Some who are not Christians place these practices on the same plane with self-abuse. Bernard Shaw: “Contraceptive practices are reciprocal masturbation.”

St. Augustine: “Contraception makes a prostitute out of the wife and an adulterer out of the husband.” Companionate marriage has been termed “licensed prostitution.”

Dr. Howard Kelly, perhaps America’s ablest gynecologist, neither a Lutheran nor a Catholic, uses these words: “All meddling with the sexual relation to secure facultative sterility degrades the wife to the level of a prostitute.” The preacher will be chiefly positive in this matter and show forth the blessings of parentage.

Dr. Fritz was a professor at Concordia Seminary in St. Louis and wrote Pastoral Theology, a textbook which was used for decades to train Missouri Synod pastors. In this book he speaks at length concerning contraception and how Lutheran pastors should discourage their use as sinful.

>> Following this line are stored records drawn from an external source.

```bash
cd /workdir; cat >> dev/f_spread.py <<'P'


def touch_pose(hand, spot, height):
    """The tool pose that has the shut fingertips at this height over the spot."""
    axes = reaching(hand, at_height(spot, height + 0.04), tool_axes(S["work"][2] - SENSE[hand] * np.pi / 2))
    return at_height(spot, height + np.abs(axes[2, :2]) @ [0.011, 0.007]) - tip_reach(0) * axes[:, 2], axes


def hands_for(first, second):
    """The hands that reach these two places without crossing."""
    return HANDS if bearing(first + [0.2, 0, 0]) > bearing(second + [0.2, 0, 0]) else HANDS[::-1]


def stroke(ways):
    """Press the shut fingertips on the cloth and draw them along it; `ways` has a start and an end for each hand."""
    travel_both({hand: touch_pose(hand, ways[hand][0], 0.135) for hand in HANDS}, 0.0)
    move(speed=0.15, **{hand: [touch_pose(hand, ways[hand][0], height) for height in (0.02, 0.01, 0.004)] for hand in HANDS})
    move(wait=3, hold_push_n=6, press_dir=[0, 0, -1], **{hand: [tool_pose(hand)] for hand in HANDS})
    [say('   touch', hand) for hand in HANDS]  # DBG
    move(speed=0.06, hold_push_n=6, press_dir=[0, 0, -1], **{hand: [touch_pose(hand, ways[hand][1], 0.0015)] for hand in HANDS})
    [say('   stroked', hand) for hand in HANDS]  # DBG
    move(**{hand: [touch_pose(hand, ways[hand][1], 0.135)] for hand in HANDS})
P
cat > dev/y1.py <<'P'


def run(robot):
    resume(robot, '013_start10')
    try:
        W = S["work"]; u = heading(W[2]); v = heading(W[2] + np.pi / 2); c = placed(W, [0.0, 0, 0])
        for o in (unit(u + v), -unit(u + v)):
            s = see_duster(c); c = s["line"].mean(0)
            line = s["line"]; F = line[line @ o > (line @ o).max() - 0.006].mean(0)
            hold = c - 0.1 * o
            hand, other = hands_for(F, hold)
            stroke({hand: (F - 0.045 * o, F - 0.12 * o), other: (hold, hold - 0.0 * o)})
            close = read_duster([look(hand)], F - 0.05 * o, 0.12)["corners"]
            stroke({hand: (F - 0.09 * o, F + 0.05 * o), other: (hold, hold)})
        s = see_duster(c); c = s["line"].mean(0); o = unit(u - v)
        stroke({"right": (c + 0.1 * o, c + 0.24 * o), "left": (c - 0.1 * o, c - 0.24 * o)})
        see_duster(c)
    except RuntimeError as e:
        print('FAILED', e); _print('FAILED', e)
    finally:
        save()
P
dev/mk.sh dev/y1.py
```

Here is a small quote from his much longer discussion from the second edition of the book, which was printed in 1945.

Man has no right arbitrarily or definitely to limit the number of his offspring (birth control), especially not if done with artificial or unnatural means, Gen. 1:28; Ps. 127:3-6; Ps. 128:3,4; Gen. 38:9-10; Rom. 1:26-27. . . . Birth control, that is, the frustration of conception or the limitation of the number of children by the use of artificial means, by drugs or unnatural practices, is a sin. . . .Due to the fact that spiritual indifferentism and Modernism have made inroads into the church of our day and have dulled the conscience also in respect to Christian ethics, it is not surprising that birth control is advocated even by men and women in the churches of this modern age (op. Cit. 162).

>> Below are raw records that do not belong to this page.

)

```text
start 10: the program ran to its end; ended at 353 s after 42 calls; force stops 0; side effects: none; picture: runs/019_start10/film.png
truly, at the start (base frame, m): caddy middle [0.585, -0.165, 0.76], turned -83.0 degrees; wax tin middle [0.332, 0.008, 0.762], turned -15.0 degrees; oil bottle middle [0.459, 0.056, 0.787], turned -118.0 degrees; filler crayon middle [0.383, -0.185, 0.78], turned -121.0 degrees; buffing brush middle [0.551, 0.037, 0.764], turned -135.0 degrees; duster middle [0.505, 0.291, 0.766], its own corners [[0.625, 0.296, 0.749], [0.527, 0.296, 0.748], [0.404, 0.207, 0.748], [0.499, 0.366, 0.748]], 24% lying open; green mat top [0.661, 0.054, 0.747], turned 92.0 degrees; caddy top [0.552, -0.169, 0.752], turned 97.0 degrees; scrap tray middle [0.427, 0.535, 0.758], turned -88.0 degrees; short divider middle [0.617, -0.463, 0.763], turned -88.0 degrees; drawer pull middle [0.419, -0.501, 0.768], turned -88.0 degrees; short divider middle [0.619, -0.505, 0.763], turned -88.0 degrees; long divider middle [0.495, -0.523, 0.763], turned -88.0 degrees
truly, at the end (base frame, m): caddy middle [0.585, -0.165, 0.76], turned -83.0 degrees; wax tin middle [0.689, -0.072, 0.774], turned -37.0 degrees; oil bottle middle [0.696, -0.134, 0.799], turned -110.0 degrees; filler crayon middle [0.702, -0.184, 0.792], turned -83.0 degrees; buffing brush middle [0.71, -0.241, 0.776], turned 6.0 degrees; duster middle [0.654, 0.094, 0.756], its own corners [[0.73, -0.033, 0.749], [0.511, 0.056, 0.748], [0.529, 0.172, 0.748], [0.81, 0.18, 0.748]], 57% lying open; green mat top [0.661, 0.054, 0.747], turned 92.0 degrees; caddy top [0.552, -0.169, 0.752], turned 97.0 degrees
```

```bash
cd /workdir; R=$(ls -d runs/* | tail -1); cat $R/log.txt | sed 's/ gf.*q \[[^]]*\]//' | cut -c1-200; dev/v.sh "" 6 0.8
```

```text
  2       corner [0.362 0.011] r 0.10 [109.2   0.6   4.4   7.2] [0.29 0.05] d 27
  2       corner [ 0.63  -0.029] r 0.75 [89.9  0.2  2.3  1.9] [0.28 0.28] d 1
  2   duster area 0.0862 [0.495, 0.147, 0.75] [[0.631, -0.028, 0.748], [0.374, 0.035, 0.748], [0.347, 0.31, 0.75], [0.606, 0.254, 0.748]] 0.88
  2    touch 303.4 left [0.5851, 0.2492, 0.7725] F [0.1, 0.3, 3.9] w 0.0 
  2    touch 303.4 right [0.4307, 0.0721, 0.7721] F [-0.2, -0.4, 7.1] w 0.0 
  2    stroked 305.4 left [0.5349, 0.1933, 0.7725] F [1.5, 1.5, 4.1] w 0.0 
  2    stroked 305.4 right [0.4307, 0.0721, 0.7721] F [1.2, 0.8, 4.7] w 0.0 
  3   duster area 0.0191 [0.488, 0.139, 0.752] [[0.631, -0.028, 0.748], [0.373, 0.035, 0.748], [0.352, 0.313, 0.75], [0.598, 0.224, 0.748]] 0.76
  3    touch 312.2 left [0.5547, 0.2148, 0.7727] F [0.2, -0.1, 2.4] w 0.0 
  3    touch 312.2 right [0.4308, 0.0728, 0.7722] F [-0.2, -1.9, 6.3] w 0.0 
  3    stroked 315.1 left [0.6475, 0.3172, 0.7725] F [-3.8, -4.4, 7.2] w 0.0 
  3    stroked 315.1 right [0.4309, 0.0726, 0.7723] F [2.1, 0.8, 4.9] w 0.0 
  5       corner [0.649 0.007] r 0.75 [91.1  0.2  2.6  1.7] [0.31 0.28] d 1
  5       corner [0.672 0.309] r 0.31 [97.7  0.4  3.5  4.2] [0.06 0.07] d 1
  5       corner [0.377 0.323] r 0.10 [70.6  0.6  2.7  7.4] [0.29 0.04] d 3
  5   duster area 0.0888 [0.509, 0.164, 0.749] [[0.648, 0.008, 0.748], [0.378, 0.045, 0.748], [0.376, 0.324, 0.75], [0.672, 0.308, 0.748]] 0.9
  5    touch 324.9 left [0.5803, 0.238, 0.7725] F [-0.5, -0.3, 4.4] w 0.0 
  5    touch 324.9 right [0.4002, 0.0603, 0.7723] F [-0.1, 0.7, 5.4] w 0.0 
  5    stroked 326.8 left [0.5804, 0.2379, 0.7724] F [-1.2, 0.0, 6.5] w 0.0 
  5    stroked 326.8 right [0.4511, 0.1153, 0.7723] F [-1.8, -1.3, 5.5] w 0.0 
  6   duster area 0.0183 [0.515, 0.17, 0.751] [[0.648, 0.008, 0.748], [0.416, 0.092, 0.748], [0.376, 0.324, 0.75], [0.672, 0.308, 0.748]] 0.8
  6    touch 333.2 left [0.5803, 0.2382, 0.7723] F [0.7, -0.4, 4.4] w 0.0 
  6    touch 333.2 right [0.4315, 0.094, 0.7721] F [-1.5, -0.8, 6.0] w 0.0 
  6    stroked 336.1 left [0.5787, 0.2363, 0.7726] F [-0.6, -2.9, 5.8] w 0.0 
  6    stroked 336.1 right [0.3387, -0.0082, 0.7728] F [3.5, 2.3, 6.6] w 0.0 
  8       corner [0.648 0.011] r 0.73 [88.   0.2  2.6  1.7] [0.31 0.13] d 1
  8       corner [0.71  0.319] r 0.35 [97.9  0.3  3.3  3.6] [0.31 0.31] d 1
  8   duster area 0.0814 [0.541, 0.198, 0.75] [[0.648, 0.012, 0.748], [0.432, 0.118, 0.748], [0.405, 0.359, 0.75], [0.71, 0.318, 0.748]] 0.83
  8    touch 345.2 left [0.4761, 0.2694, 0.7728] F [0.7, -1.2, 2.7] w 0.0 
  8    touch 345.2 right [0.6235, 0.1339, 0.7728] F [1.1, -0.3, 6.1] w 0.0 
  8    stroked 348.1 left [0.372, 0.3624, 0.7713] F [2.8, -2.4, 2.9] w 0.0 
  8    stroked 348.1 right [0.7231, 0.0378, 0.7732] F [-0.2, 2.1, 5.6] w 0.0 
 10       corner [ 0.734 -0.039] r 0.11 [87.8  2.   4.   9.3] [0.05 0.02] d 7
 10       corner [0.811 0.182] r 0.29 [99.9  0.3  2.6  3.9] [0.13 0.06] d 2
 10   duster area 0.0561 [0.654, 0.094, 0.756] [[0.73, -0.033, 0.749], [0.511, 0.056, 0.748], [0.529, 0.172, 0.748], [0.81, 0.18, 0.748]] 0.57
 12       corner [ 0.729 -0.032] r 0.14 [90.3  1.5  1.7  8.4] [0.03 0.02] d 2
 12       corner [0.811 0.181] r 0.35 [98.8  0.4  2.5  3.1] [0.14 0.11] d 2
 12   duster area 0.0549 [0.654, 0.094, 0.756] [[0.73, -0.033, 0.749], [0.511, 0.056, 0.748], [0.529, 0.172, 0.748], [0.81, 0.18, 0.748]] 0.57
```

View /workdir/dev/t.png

Dr. Maier was not only a professor at Concordia Seminary in St. Louis, but he also founded the Lutheran Hour radio program. In 1931 he said,

Birth Control, as popularly understood today and involving the use of contraceptives, is one of the most repugnant of modern aberrations, representing a 20^th^ century renewal of pagan bankruptcy (cited by J. F. Noll in A Catechism on Birth Control, 6^th^edition. (Huntington: OSV press, 1939) p. 31).

Missouri Synod Lutherans were not alone in the Lutheran world in their condemnation of contraception. Reacting to the Federal Council of Churches decision to allow contraception in 1931 (only the second time in Church history that any body of Christians made such a decision. See below.), the president of the United Lutheran Churches, Dr. F. H. Knubel, wrote in the April 2^nd^, 1931 edition of The Lutheran,

It is of prime significance that the present agitation for birth control occurs at a period which is notorious for looseness in sexual morality. This fact creates suspicion as to the motives for the agitation, and should warn true-minded men and women against the surrender of themselves as tools for unholy purposes.

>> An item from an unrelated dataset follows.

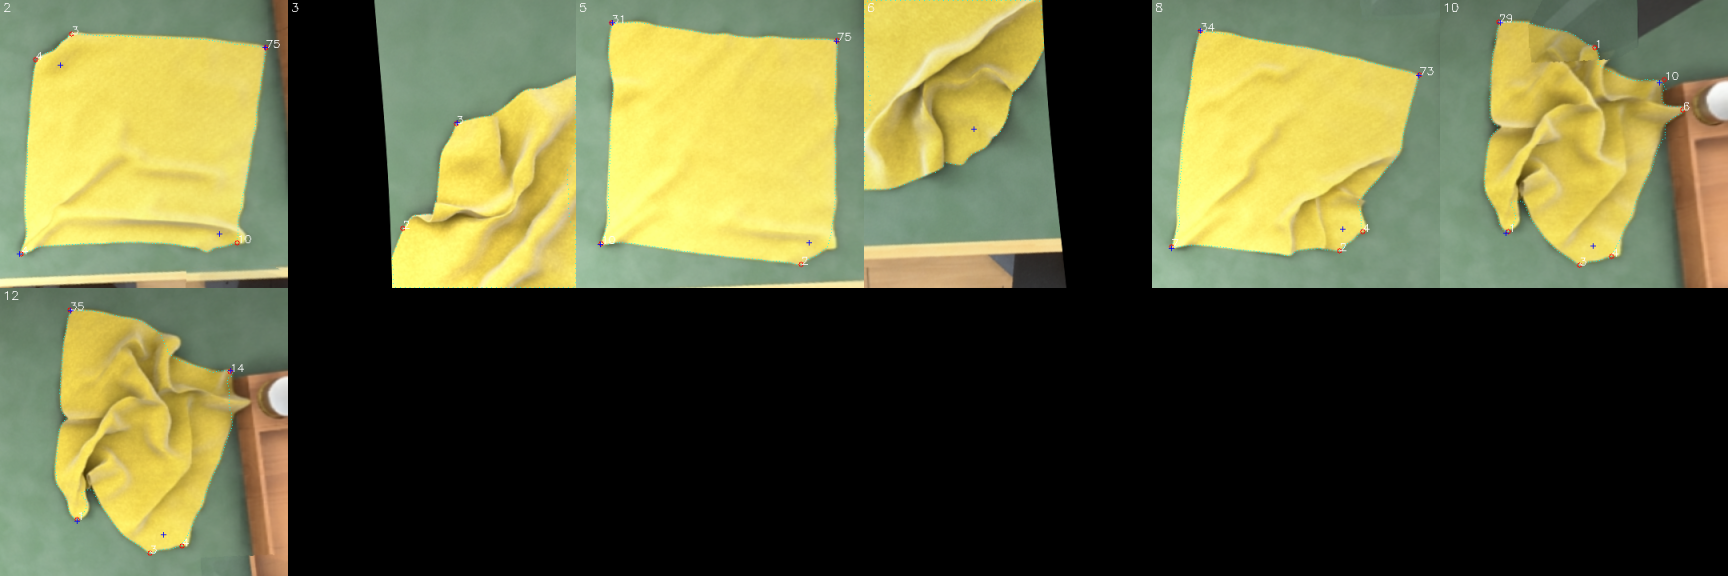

For those who would say that the early church and the Lutherans didn't understand the difference between contraception and abortion – namely that they thought the semen was a human life – and that that's why they were against contraception:

St. John Chrysostom, 5^th^ century:

Do you see that from drunkenness comes fornication, from fornication adultery, from adultery murder? Indeed, it is something worse than murder and I do not know what to call it; for she does not kill what is formed but prevents its formation. What then? Do you contemn the gift of God, and fight with His laws? (Homily 24 on the Epistle to the Romans)

We can always convict such people of sentimentalism by their weakness for euphemism. The phrase they use is always softened and suited for journalistic appeals. They talk of free love when they mean something quite different, better defined as free lust. But being sentimentalists they feel bound to simper and coo over the word "love." They insist on talking about Birth Control when they mean less birth and no control. We could smash them to atoms, if we could be as indecent in our language as they are immoral in their conclusions. (G. K. Chesterton, "Obstinate Orthodoxy" in The Thing).